We Didn’t Mean to Go to Sea
Original by Arthur Ransome
Adapted by Nick Wood
Father is away and mother brings Roger, John, Susan and Titty to stay at Pin Mill where they can spend the summer messing about in boats. Their adventure begins when they go out with Jim on his boat Goblin. But disaster strikes when the boat is becalmed and Jim goes ashore to fetch petrol. Fog descends over the Harwich estuary and, as the tide turns, the boat begins to drift away …
“There is a nice sense of period about these kids coping on their own under extraordinary, but quite believable circumstances, lisle pullovers and plimsolls at the ready but the human anguish between them is universal and timeless, although there are lots of laughs on the way, too. Highly recommended.” The Stage
About the author
Nick Wood was an actor, a freelance journalist, and a teacher before becoming a full-time writer. Commissions include: Radio 4, Derby Theatre, Eastern Angles, Thalia Theatre Hamburg, Action Transport, The Drum, Plymouth, Theatr Iolo, Hans Otto Theater Potsdam, Jumper Up Theatre, and Nottingham Playhouse. Plays include: Warrior Square, Mia, A Dream of White Horses, My Name is Stephen Luckwell, The Children of the Crown, and About A Band. His plays have been translated into several languages and performed in France, Germany, Austria, Luxemburg, Hong Kong, USA, Canada, Albania, Croatia, Serbia, Poland, Denmark, Montenegro, Russia, Switzerland, and South Korea. With Andrew Breakwell he started New Theatre Nottingham and recently returned to acting touring his new one-man play A Girl With A Book. Currently there are twelve productions of A Girl With A Book by companies in Denmark, Germany, Austria and Switzerland.
In June 2016 Eastern Angles revived their production of his adaptation of We Didn’t Mean to Go To Sea and in September his adaptation of Mick Jackson’s The Underground Man opens at Nottingham Playhouse before a UK tour, and also in the autumn Getting Better Slowly, a play involving dance and verbatim theatre about Guillaine Barre Syndrome will open its tour at the Lincoln Drill Hall.
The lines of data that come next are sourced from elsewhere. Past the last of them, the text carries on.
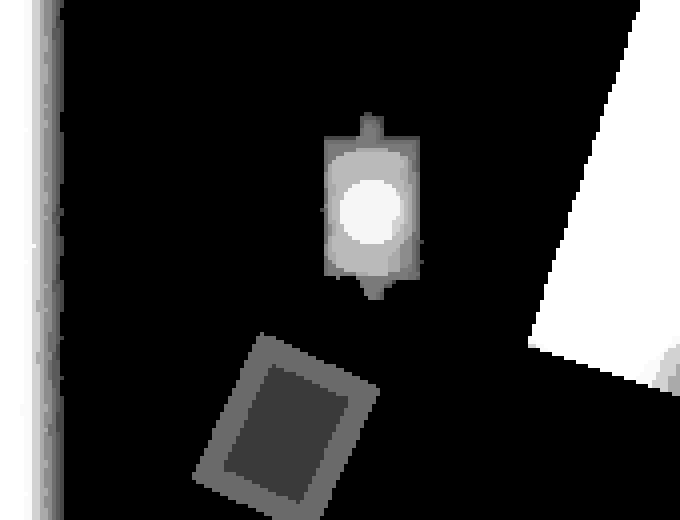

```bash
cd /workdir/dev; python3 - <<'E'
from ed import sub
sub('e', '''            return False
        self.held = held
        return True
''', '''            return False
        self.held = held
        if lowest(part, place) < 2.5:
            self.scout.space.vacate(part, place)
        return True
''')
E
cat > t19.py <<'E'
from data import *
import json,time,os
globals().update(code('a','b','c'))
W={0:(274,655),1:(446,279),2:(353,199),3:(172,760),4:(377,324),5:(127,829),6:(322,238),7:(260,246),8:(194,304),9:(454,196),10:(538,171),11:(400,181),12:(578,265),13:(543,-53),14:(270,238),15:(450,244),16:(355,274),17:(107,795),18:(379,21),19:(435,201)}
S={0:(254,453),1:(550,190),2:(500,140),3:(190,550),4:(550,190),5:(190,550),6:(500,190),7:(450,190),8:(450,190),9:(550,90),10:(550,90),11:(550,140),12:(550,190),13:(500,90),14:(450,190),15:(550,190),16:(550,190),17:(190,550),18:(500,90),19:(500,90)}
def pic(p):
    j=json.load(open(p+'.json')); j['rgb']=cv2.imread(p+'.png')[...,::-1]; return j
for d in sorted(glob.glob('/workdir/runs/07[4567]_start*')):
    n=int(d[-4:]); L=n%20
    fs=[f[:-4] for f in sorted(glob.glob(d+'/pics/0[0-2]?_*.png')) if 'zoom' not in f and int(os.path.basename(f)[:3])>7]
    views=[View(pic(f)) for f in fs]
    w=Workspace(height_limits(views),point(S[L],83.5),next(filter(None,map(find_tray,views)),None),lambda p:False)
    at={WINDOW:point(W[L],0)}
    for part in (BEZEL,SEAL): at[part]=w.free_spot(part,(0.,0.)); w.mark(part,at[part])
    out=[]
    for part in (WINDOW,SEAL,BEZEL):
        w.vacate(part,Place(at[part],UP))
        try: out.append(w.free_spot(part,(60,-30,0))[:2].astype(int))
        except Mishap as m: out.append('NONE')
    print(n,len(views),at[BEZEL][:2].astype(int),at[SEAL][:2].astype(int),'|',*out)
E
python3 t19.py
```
Arthur Ransome is best-known for Swallows and Amazons and the series of books he wrote about a family holidaying in the Norfolk Broads where they enjoy camping, fishing and sailing. They became modern classics and have been translated into many languages.
He won the first Carnegie Medal for Literature in 1936 for Pigeon Post, whilst also working as a journalist on The Manchester Guardian. He later compiled a book of Russian folklore titled Old Peter’s Russian Tales.